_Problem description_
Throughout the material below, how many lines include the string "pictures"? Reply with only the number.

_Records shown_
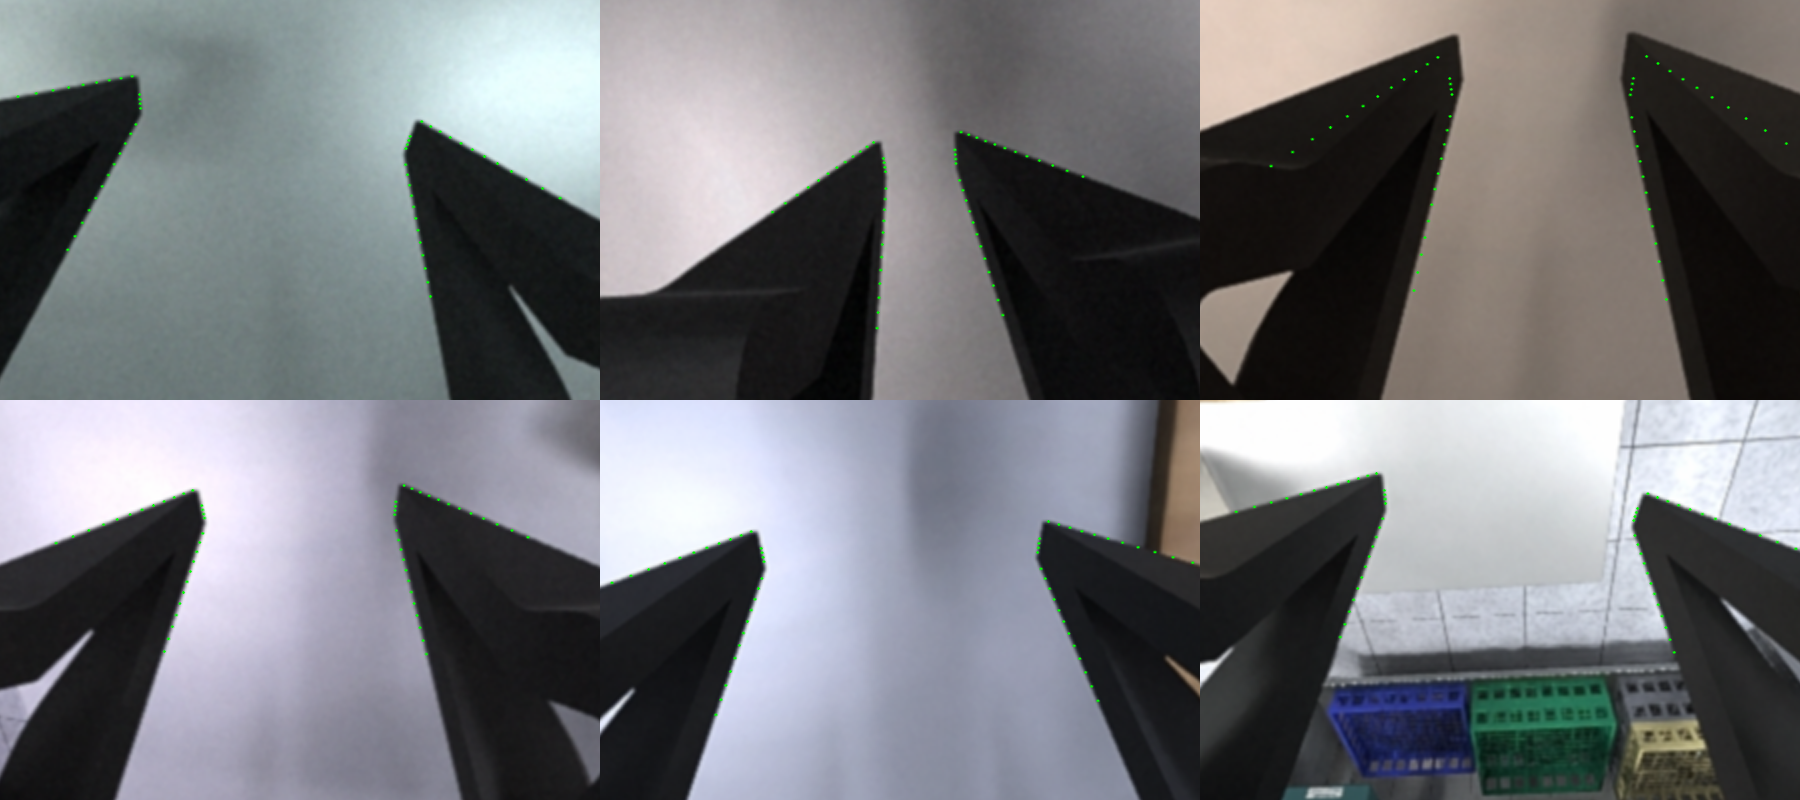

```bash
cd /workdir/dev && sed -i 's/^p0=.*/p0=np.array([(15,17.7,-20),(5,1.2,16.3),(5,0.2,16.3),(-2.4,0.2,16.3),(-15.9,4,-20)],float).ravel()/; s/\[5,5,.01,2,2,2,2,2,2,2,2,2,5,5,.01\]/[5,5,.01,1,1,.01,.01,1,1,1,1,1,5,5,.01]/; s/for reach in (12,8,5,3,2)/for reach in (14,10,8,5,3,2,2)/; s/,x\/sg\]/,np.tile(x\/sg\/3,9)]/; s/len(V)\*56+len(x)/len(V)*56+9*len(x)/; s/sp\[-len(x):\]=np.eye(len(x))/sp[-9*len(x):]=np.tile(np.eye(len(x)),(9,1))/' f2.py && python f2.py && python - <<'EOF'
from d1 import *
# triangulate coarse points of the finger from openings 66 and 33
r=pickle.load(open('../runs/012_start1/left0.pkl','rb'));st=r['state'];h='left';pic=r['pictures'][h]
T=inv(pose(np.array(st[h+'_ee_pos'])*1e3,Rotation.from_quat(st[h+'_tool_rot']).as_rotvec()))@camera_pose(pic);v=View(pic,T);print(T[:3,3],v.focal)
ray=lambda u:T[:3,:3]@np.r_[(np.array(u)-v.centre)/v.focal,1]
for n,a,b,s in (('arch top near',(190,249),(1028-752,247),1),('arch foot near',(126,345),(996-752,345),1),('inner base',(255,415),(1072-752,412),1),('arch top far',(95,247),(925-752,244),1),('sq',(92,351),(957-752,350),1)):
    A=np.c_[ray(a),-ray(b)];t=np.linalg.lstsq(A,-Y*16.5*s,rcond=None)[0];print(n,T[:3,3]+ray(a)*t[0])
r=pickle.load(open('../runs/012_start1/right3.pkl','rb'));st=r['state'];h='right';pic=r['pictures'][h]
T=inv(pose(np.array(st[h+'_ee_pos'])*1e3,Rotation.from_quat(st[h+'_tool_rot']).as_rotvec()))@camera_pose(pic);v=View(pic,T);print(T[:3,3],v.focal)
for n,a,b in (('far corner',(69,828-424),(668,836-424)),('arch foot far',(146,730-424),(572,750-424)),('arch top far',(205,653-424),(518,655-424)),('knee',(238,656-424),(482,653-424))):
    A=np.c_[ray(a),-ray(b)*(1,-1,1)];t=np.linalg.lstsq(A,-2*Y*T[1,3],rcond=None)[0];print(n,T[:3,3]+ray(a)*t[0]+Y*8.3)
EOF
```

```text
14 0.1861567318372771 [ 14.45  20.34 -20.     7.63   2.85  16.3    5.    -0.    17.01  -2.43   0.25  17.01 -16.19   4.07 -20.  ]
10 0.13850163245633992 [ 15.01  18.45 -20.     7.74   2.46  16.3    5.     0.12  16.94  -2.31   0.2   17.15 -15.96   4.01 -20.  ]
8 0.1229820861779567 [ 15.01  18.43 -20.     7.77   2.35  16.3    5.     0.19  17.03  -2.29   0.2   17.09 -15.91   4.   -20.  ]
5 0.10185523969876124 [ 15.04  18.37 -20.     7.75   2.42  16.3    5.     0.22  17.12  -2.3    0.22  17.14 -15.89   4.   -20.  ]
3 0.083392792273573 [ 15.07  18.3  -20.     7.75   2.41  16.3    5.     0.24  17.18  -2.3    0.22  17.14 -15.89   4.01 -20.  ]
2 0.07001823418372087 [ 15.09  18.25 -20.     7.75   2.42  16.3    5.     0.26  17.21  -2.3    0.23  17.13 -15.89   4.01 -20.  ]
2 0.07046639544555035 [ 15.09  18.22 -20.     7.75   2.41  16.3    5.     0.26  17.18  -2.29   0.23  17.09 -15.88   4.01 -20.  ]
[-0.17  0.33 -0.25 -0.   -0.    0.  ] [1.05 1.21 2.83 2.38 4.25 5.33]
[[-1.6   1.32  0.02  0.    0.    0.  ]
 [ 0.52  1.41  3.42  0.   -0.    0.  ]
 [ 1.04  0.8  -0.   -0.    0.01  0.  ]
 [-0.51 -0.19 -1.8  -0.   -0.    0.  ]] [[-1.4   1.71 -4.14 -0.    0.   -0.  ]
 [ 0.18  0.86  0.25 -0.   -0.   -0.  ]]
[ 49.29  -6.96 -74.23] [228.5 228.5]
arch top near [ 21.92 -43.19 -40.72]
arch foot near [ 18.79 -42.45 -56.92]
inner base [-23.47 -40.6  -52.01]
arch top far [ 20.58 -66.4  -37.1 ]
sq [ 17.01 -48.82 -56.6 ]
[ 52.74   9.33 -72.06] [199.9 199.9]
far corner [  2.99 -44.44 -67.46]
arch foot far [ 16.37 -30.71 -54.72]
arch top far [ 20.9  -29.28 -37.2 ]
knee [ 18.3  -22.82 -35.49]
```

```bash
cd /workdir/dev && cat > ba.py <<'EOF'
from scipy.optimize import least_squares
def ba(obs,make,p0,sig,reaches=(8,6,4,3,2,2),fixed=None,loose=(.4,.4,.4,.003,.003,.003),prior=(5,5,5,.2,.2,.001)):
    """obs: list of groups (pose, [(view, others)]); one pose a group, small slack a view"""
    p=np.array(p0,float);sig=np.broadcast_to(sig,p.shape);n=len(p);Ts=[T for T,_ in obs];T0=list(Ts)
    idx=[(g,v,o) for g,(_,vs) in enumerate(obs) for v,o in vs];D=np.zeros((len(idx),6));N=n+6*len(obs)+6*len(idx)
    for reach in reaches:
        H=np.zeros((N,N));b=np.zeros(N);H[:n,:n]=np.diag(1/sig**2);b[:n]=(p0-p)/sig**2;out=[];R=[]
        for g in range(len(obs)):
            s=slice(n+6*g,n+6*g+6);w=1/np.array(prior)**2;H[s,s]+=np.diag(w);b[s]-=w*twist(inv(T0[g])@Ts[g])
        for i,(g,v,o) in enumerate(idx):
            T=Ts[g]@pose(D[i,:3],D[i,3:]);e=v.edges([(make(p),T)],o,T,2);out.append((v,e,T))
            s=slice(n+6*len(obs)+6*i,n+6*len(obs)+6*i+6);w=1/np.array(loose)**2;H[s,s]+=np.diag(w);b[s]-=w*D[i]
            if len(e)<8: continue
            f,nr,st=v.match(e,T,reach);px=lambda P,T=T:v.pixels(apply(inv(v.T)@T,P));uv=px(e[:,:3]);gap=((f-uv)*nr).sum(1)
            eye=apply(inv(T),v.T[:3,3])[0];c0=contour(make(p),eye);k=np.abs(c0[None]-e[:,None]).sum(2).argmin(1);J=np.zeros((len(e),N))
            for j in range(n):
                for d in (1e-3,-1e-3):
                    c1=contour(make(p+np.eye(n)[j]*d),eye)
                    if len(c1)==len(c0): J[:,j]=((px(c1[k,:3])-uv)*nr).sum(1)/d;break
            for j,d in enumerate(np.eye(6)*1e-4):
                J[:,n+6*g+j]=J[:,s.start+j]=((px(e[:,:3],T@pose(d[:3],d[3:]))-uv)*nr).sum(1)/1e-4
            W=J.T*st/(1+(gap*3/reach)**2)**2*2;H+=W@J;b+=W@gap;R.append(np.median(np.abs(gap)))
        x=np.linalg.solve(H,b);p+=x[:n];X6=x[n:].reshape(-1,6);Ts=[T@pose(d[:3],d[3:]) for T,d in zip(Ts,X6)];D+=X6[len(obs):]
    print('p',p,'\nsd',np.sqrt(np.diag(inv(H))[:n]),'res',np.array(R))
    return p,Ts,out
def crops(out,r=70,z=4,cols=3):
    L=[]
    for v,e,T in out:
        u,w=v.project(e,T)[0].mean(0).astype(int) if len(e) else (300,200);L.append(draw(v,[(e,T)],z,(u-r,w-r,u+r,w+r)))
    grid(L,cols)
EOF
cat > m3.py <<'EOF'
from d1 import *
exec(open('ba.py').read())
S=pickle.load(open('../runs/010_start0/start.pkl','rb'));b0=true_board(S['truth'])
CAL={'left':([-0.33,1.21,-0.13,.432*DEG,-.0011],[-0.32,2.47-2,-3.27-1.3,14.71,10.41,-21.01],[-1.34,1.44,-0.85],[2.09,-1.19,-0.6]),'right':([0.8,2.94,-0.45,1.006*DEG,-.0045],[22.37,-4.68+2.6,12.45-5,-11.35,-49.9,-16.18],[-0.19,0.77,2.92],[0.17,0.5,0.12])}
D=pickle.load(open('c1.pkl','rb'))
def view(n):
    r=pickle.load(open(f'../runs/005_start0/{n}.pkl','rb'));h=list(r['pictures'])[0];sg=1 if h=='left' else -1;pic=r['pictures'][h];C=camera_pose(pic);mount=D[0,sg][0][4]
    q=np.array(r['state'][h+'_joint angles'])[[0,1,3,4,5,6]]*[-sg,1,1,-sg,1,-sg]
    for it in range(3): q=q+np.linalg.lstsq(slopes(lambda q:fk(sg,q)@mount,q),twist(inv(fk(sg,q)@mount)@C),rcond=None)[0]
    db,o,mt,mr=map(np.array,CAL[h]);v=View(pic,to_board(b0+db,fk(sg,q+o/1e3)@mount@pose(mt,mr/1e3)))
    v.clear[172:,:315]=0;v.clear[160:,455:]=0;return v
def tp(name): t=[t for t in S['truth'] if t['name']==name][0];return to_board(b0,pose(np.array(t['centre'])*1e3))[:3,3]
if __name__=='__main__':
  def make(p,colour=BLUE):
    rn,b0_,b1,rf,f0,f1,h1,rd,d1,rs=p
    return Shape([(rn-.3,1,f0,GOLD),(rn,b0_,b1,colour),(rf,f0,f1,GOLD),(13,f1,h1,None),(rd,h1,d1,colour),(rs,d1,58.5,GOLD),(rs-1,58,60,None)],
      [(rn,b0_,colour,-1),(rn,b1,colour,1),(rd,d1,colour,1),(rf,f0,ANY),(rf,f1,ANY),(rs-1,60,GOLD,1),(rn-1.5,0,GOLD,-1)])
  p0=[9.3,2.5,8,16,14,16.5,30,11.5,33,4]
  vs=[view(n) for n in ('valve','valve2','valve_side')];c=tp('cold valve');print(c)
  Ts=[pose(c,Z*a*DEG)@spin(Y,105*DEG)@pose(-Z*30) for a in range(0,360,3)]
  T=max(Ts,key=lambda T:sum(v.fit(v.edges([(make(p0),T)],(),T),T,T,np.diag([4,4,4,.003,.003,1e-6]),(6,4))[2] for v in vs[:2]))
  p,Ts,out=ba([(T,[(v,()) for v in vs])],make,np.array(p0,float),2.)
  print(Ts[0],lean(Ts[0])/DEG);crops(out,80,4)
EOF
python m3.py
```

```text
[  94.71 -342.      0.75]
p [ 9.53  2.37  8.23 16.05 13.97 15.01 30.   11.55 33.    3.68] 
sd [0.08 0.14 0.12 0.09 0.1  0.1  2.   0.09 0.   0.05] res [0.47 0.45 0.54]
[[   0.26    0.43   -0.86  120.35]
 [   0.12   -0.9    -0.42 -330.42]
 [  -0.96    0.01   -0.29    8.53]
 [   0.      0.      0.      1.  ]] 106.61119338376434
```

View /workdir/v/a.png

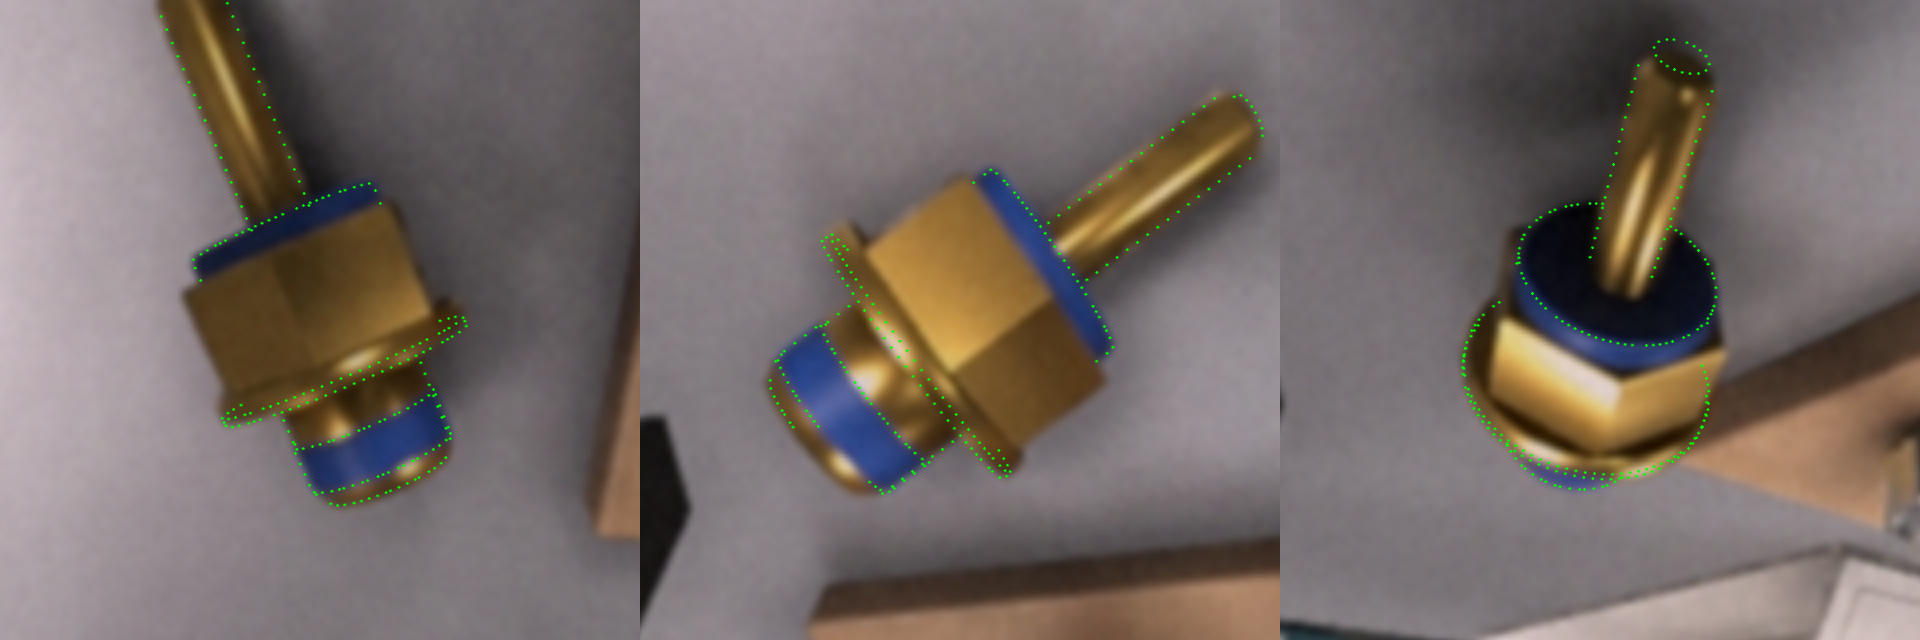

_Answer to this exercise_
3